Ni Fort Chabrol ni Camp des saints, la vérité chrétienne sur Dieu et sur l’homme l’emportera toujours sur tous les bobards de guerre ! C’est un peu le sujet de l’Evangile d’aujourd’hui.

Disons d’abord que nous sommes entrés dans le Temps de Pâques, qui dure jusqu’au Jeudi de l’Ascension, reproduisant les 40 jours que Jésus ressuscité a passé auprès de ses disciples, en leur apparaissant fréquemment et en « les entretenant du Royaume de Dieu ». Il s’agit d’essayer de comprendre ce que la Résurrection du Christ a changé dans la vie des hommes..
Juste pour (essayer de) me rattraper, j’ai trouvé sur le net ce texte d’un confrère qui m’est proche, je veux dire : aussi bien le texte que le confrère. Je me permets, avec son accord, de vous l’offrir en compensation de tout ce que je n’ai pas dit en cette période étymologiquement cruciale de la Semaine Sainte.
Le temps de Pâques

« Christ est vraiment ressuscité ». Nos amis orthodoxes utilisent cette formule comme une sorte de mot de passe en cette période de Pâques. Nous avons peut-être du mal les uns et les autres à nous rendre compte de ce qu’elle signifie concrètement…
La résurrection du Christ est le plus grand progrès jamais accompli dans l’histoire de l’humanité.

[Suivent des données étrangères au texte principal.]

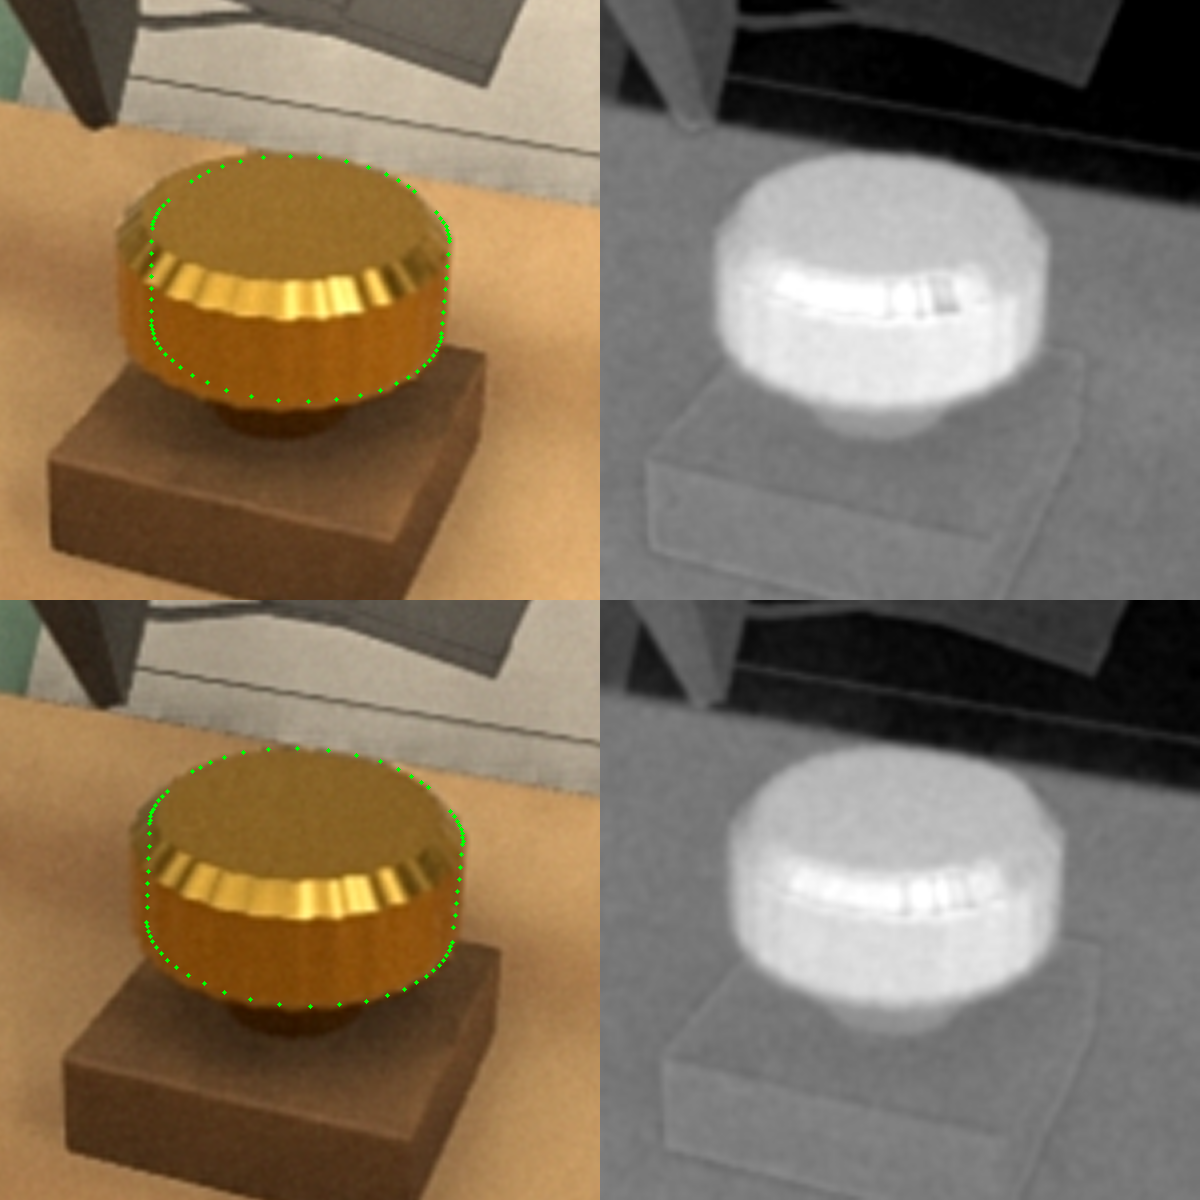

A travers elle, notre existence personnelle prend de nouvelles dimensions, au-delà de l’espace-temps. Le Christ est le seul être humain qui ait jamais pu remporter personnellement la victoire sur la mort. Les plus grands capitaines ont remporté des victoires improbables, le jeune Bonaparte au Pont d’Arcole par exemple. Le Christ dans ce duel épique que chante le Victimae Paschali laudes, a remporté la victoire sur la mort : mors et vita duello mirando conflixerunt… Il n’y avait que deux combattants : le chef du camp de la Vie (dux vitae) et le chef du camp de la mort. Au moment où la Mort a cru pouvoir emporter son butin, c’est à ce moment que la victoire lui a échappé : par la mort, le Christ a détruit la mort, disons nous chaque jour dans la Préface pascale.
Jusqu’au Christ ressuscité, la mort avait toujours le dernier mot. L’auteur sacré du livre qu’on appelle en grec l’Ecclésiaste explique que “tout est vanité et poursuite du vent”. Au chapitre 3, il remarque “Le souffle de la bête et le souffle de l’homme sont le même souffle qui s’éteindra de la même façon”. Sans le Christ, il faut avoir le courage de le dire, tout n’est que mort et comme le dit un Kundera, même nos amours sont… risibles. Même les choses auxquelles nous attribuons la plus grande importance n’en ont aucune en réalité, confronté au terme universel des biens et des maux…
Vous me direz : n’y a-t-il pas moyen de prouver l’immortalité de l’âme en dehors du Christ ? Sans doute. Les plus grands philosophes s’y sont essayé. Platon a proposé un mythe de la transmigration des âmes. Pas très inspirant ! Aristote n’a rien proposé du tout, sinon peut-être dans l’Ethique à Eudème, avec un étonnant chapitre sur la fortune (nous dirions : la grâce actuelle). Les stoïciens exaltent le grand tout. Les falasifas ont théorisé ce retour au grand tout, en évoquant avec Averroès un intellect agent unique.
Le Christ seul (et sans aucune concurrence sur le marché des religions, c’est un fait) nous propose, à son exemple, la résurrection, “une résurrection de vie ou une résurrection de jugement” comme il dit au chapitre 5 de saint Jean. Le Christ seul nous propose d’être responsable de nos actes et de leur conférer une telle importance qu’ils puissent “nous suivre” dans l’éternité, comme dit l’Apocalypse : Heureux ceux qui sont morts dans le Seigneur car leurs actes les suivent”.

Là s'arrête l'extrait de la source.